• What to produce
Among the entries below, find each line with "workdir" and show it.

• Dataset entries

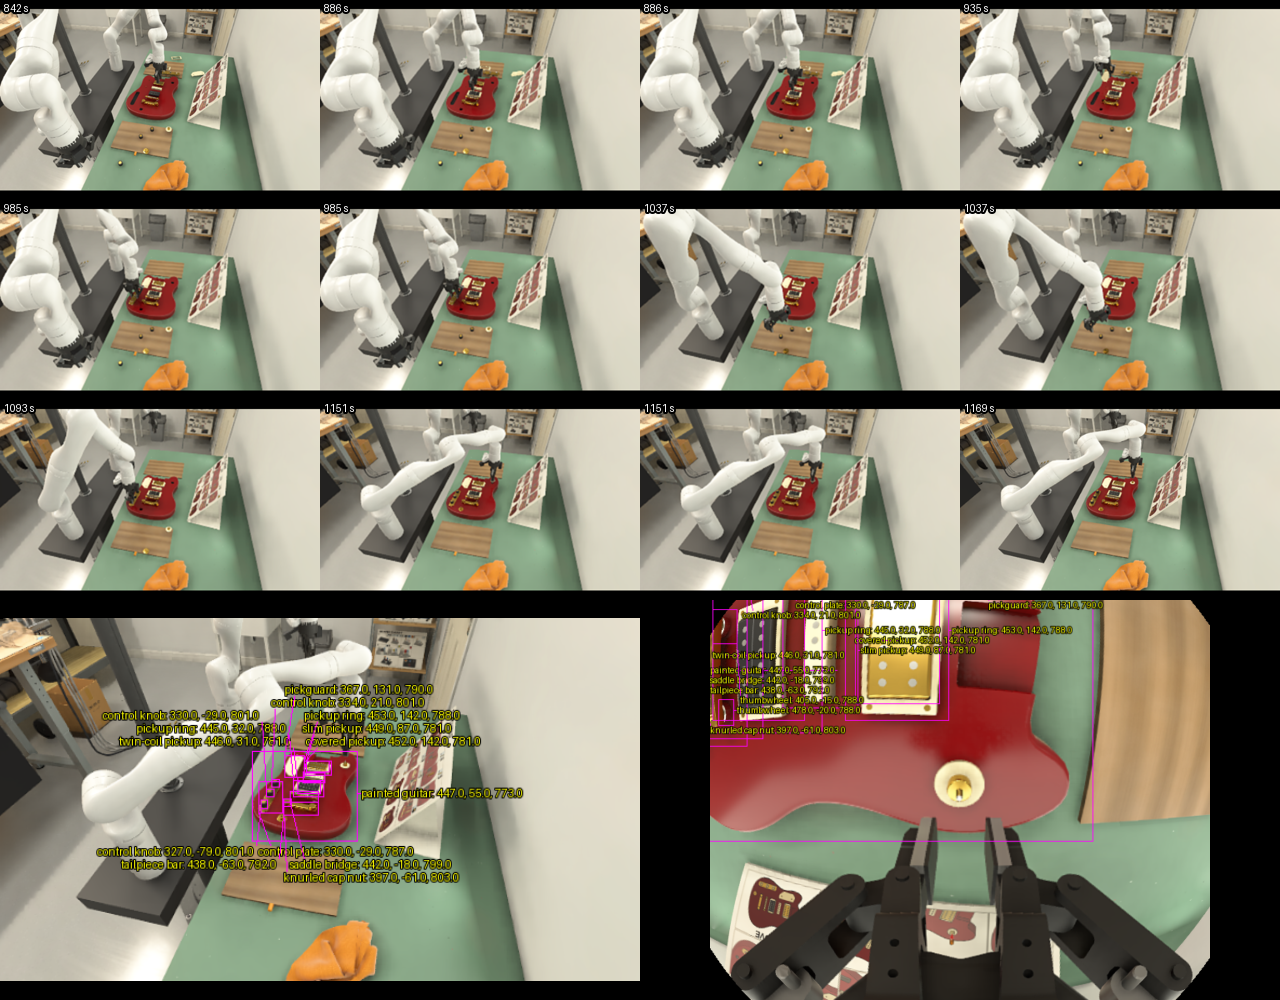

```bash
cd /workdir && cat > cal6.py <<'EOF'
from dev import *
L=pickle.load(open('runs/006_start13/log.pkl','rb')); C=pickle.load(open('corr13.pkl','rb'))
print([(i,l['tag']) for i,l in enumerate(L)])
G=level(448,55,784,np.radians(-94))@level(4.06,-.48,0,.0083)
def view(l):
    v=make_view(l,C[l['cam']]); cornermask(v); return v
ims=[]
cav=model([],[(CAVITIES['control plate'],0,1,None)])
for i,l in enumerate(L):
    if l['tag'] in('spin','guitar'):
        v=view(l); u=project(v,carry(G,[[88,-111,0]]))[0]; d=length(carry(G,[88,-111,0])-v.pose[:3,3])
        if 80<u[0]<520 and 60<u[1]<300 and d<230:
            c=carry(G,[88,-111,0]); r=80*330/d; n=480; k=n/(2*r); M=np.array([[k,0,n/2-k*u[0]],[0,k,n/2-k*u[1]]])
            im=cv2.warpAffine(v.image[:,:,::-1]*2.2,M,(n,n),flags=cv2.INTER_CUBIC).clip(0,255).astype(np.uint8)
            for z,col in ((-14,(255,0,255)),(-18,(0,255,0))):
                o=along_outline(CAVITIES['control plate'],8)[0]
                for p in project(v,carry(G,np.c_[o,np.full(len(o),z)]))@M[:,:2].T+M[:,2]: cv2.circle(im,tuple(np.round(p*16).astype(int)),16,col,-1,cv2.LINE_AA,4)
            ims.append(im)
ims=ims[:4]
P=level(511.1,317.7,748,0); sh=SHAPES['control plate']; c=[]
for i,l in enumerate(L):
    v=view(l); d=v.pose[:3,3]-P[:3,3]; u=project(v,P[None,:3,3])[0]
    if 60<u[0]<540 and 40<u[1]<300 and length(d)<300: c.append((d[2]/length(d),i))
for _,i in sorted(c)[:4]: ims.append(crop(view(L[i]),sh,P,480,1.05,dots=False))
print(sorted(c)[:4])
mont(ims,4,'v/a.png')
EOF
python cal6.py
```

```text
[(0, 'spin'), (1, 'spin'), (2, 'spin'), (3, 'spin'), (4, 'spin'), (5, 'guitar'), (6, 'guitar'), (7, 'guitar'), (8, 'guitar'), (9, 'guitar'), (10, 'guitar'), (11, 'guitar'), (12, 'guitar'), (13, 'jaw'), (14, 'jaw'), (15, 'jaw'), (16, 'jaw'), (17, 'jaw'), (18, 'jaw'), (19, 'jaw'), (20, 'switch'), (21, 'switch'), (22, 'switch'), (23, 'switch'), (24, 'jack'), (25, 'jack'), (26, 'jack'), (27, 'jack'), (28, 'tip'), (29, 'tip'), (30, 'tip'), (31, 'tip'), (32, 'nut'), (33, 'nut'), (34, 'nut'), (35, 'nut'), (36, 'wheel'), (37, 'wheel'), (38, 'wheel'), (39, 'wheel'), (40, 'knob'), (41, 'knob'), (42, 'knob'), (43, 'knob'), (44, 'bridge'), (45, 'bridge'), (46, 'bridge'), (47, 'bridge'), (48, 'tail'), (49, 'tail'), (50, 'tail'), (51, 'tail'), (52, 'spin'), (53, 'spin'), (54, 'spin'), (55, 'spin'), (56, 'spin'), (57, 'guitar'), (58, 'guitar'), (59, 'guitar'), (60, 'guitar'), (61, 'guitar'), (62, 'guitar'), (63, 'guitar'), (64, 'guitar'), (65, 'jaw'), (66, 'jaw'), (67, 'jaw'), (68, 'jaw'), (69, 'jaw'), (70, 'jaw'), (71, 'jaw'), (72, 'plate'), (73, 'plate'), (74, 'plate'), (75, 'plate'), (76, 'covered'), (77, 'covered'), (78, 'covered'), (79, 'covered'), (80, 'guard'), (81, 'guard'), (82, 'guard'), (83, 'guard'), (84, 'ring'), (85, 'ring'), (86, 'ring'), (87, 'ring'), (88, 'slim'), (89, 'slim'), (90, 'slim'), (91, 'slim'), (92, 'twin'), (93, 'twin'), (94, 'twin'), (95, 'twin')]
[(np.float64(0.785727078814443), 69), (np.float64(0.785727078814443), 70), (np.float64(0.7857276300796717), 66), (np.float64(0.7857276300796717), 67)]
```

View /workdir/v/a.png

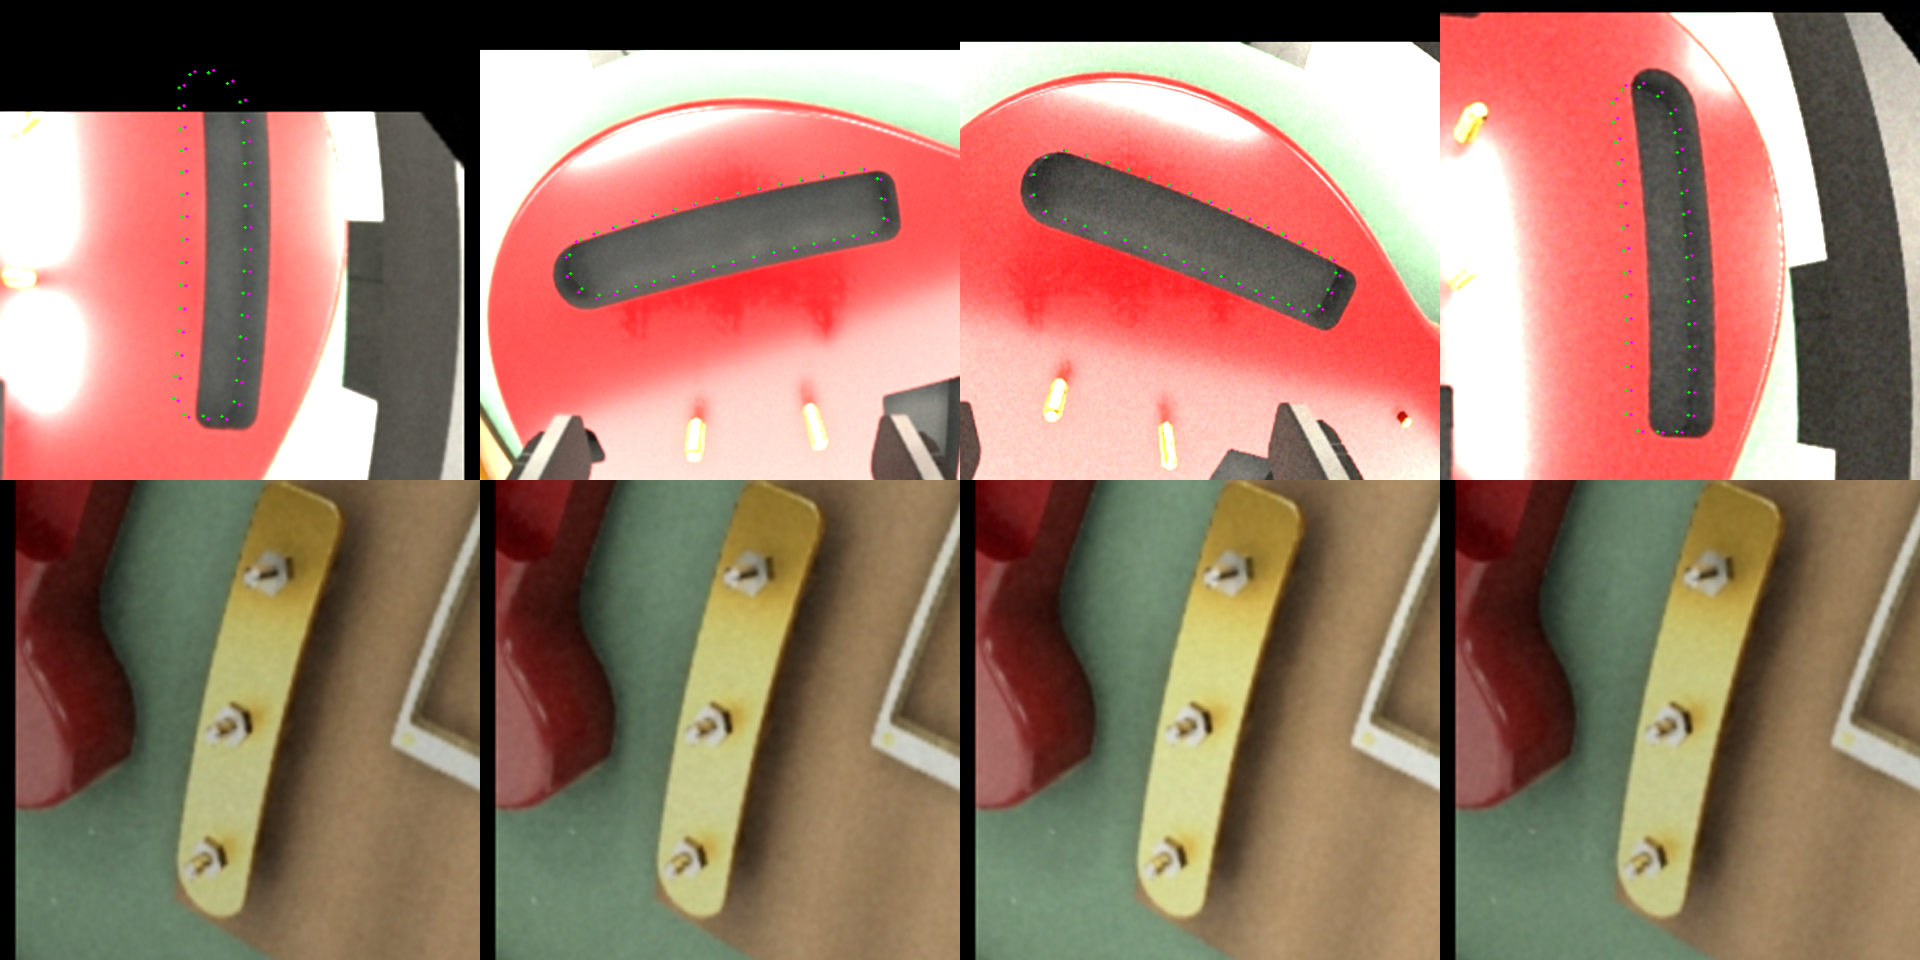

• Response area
cd /workdir && cat > cal6.py <<'EOF'
View /workdir/v/a.png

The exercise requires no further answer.